The crew did their best to leave Spike alone in the days that past, unable to read him and unwilling to break him from the funk he was in. Even Faye stopped nagging him; she even left him a bit of hot water after she showered. It was an uneasy stillness that lasted millions and millions of years. The whole ship seemed on edge, floating by precariously as if something inexplicable would happen if anyone made any sudden movements.

"Damn," Spike cursed as his cigarette burned down to his fingers. "That was my last one. . ."

He deposited the remains of the nicotine on the floor, allowing it to smolder before burning itself out. He sat up, searching his pockets for another box. On an off chance, Spike glanced up at the steel coffee table to see a near empty cigarette pack lying discarded there. He picked it up and studied it for a moment. It had been squashed, and there were a few red smudges on the edges where the mulberry woman had left her mark.
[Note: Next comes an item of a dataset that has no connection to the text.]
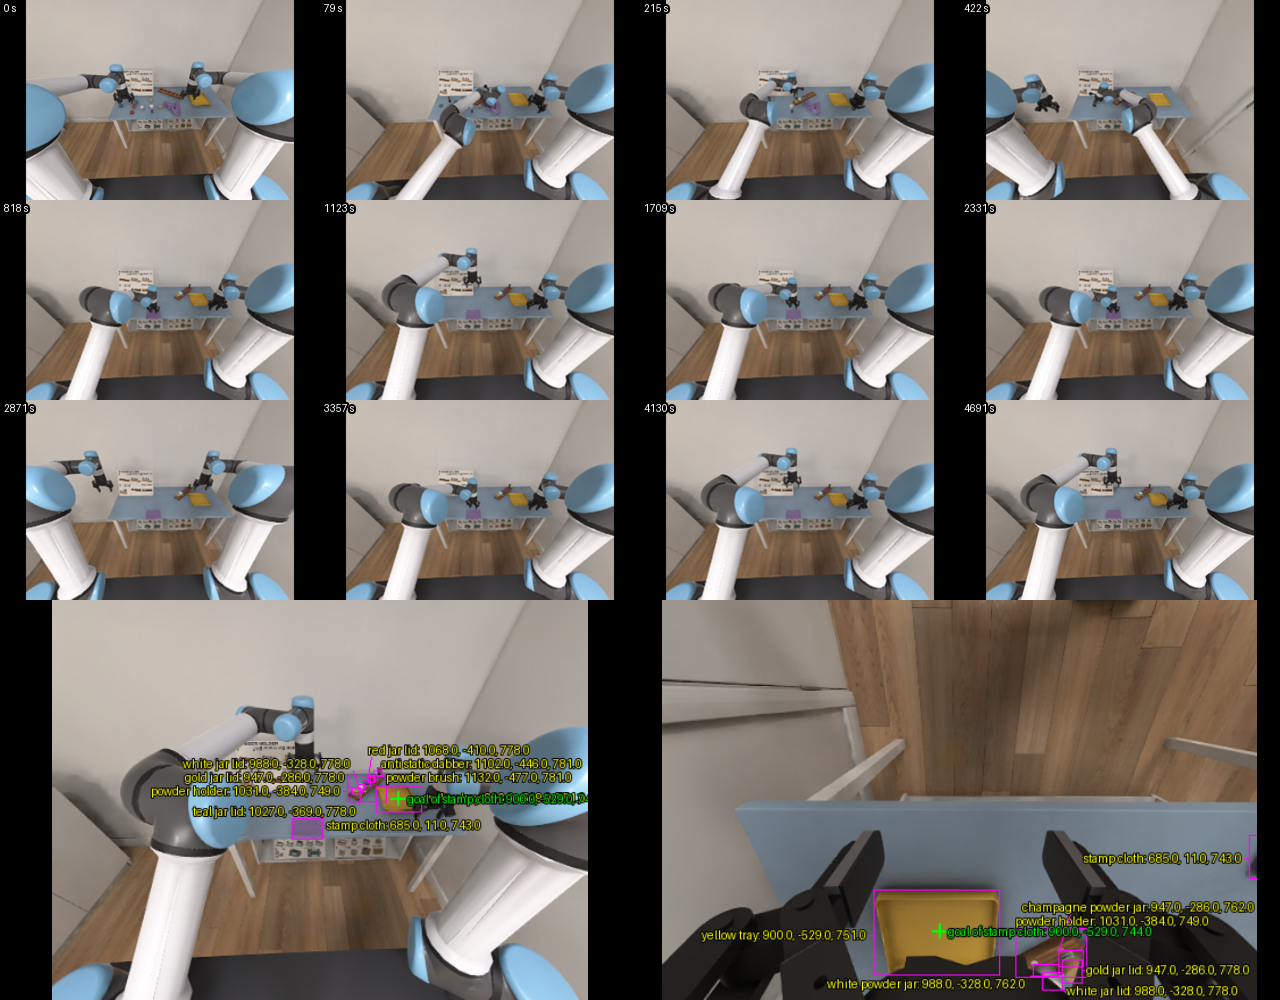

`Ironic,' Spike mused. `Go figure that this would be the last pack on the ship, and with only a few last. . .'

He was surprised when he opened the box. He figured by the weight of the thing that there'd be around three or four cigarettes waiting for him, but what he found was one half smoked cigarette and a suspiciously folded piece of paper stuffed inside.

Curiously, he pulled the paper from the constricting box, its corners curling from the mishandling it had obviously suffered. He brought it under his nose, inhaling the scent of sweet nicotine and something saccharine he couldn't quite place. With the utmost care, Spike's nimble fingers unwrapped the thin paper and smoothed it out in his lap. The page was titled `The Belonging Place' in smooth handwriting.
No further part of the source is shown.